2018年7月4日~8日 兵庫県立芸術文化センター阪急中ホール(兵庫)

2018年7月13日~29日 世田谷パブリックシアター(東京)

原作:シーマス・スキャンロン

翻訳:渡辺千鶴

演出:小川絵梨子

出演:松坂桃李 / 浜中文一 趣里 / 小柳心 谷田歩 / 高橋惠子

 

  

 物語の舞台はアイルランドIRAのメンバーである主人公のヴィクター・M・マクガワン(松坂)の3年間をタイトル通り三部作で描いた物語です。関連する話もありますが、基本的にはそれぞれが独立した物語として存在しています。

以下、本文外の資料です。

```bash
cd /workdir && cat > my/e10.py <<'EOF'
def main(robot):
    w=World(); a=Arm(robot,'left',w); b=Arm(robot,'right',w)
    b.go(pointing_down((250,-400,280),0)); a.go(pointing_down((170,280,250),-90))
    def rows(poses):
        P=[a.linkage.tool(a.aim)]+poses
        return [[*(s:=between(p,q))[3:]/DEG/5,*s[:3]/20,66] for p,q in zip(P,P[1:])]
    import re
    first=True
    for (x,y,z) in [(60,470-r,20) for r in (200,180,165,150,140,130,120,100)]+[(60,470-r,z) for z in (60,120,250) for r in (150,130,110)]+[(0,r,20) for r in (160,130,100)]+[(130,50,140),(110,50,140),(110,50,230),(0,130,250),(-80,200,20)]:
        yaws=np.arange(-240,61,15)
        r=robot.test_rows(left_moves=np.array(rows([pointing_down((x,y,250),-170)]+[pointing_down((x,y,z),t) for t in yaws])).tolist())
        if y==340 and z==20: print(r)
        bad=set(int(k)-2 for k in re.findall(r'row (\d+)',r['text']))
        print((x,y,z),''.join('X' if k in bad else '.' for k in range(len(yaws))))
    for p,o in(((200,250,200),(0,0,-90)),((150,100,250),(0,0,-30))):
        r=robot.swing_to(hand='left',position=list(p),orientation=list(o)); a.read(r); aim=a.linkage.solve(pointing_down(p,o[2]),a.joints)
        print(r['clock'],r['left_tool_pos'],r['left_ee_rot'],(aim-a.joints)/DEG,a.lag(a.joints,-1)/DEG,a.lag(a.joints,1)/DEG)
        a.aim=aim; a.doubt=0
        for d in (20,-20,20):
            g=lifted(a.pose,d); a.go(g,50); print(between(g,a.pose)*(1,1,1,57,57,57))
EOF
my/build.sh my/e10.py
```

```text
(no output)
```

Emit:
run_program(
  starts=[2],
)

 難しい話だと噂には聞いていたのですが、最も恐れていたことが起きました。話についていけない。出演者ですら稽古前に勉強会が行われたらしいのですから難しいのは分かりきったことでした。そもそも外国の翻訳劇である上に舞台となる地もまた外国。アイルランドIRAについては調べておいたほうがいいとか、パンフレットを読んでおいたほうがいいとか、すべて実行して挑んだのですがやっぱり無理でした。もうこうなったら仕方ありません。パンフレットで谷田さんもおっしゃっていましたが、話が分からなくても何か凄いと感じるのも舞台の楽しみ方の一つ。話は分かるところだけで理解して、あとはこの舞台の空気感を楽しもうと思いました。

 第一部は特に登場人物が多くて難しい言葉もたくさんあるので話についていくのも難しかったですが、とても見応えがありました。バーテンダー(浜中)とアハーン(小柳)がいるだけの静かな冒頭の店内が、ヴィクターが来てから一気に空気がぶち壊される感じはゾクゾクしました。楽観しているアハーンと恐怖で怯えるバーテンダーは対照的で、そこに現れるヴィクターは誰よりも狂っていてテンションが高い。ずっと歌って叫んで踊って騒いでいるヴィクターは凄かったです。

 ペンダー(谷田)が来て次第にヴィクターが来た目的が明らかになっていき、アハーンが追い詰められていく過程は圧巻でした。ヴィクターの狂気じみた様子がここぞとばかりに披露されます。銃声の大きさに驚き、撃たれた箇所が血で赤く染まっていることにどうなってるのだろうと謎に興奮しました。逃げ惑うアハーンや慌てているペンダー、ずっと震えてるバーテンダー、そして1人狂っているヴィクター。アハーンは本当に裏切っていたのかペンダーはどっちの味方なのかはっきりとは分かりませんでしたが、それぞれがそれぞれの想いを抱えて行動しているので物語にも深みが出てとても面白かったです。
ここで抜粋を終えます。